Layla se soltó de su agarre y corrió escaleras arriba, con las lágrimas cegándola.

Veinte minutos después, Layla bajaba las escaleras con una sola maleta pequeña. Sus padres la miraban desde la puerta del salón, avergonzados, incapaces de sostenerle la mirada. La habían vendido. La habían sacrificado para salvarse ellos.

Dante la esperaba junto a la puerta abierta. La lluvia había arreciado afuera, convirtiendo Londres en un escenario gris y lúgubre, perfecto para su estado de ánimo.

Un chófer tomó su maleta y la llevó a un Rolls Royce negro que esperaba con el motor en marcha.

Layla se detuvo antes de salir. Miró a Dante.

—Te odiaré por esto —le prometió en un susurro—. Cada día de este maldito contrato, te odiaré.

Dante la miró. Por un segundo, su máscara de frialdad pareció agrietarse, dejando ver algo oscuro y turbulento en el fondo de sus pupilas. ¿Deseo? ¿Arrepentimiento? Desapareció tan rápido que Layla pensó que lo había imaginado.

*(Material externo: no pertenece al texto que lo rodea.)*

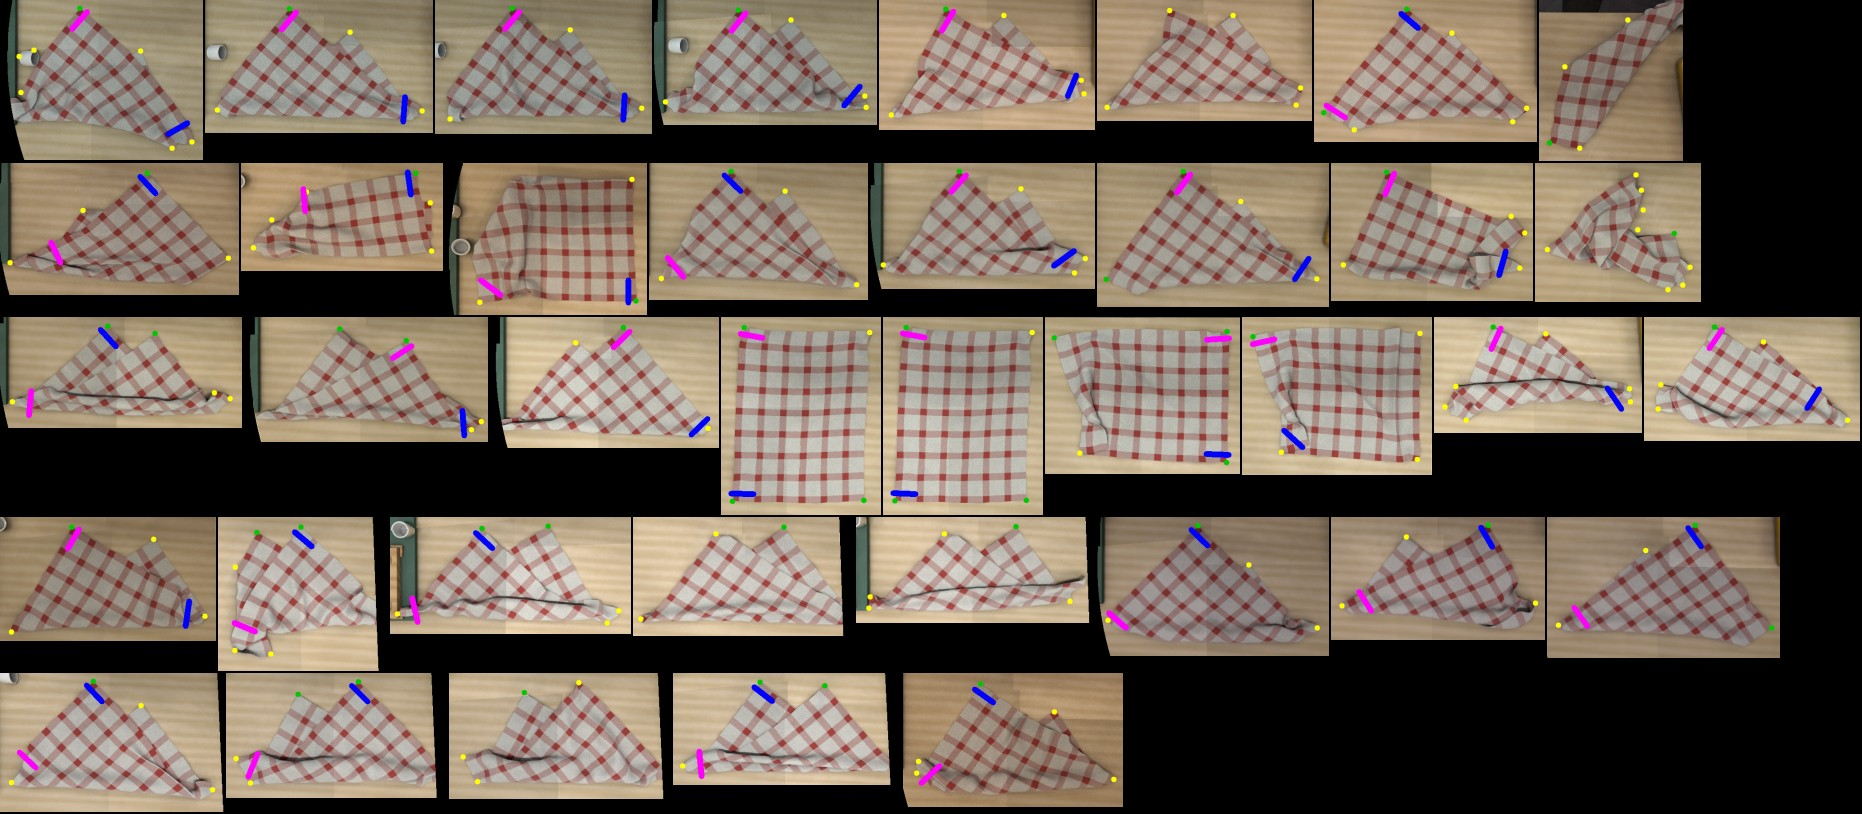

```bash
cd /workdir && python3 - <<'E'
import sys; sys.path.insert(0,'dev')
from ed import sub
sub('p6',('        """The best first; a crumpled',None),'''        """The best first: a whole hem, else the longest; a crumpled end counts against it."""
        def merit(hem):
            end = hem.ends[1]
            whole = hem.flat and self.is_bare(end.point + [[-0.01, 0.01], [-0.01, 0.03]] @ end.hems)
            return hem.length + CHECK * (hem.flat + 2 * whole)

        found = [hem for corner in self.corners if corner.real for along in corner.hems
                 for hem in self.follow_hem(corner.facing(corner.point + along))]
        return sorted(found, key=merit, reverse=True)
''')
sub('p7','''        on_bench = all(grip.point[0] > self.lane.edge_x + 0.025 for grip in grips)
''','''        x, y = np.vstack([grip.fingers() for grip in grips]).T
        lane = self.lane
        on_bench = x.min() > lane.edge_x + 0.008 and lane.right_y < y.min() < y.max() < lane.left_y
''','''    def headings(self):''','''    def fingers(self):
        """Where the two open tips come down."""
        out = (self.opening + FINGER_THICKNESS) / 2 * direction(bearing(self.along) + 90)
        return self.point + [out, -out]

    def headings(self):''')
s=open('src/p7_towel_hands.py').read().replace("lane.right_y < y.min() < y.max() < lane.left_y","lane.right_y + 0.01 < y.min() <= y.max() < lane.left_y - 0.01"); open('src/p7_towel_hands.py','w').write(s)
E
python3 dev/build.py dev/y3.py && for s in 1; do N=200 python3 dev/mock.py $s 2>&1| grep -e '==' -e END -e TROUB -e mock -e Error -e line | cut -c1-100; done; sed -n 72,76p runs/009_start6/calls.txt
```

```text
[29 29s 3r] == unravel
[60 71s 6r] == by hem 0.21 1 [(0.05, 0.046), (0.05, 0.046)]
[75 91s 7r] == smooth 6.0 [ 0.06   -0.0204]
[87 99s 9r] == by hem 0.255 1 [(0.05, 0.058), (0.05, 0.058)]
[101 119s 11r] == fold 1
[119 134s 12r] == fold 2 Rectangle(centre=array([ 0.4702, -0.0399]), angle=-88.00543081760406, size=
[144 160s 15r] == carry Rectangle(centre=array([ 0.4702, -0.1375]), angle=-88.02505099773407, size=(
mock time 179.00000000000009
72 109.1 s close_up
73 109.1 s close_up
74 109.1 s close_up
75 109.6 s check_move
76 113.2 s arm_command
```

—El odio es un sentimiento apasionado, Layla —dijo él, abriendo la puerta del coche para ella—. Es mucho mejor que la indiferencia. Creo que nos divertiremos mucho odiándonos.

Layla entró al coche. Dante se sentó a su lado, ocupando todo el espacio con su presencia abrumadora. El coche arrancó, alejándola de la única vida que conocía.

Miró por la ventanilla, viendo su casa desaparecer bajo la lluvia.

—¿A dónde vamos? —preguntó, sin mirarlo.

—A casa —respondió Dante. Y luego, con una voz que hizo vibrar algo profundo en su vientre, añadió—: Y esta noche, esposa, no habrá dinero en la mesita de noche. Esta noche, dormirás en la cama que te corresponde.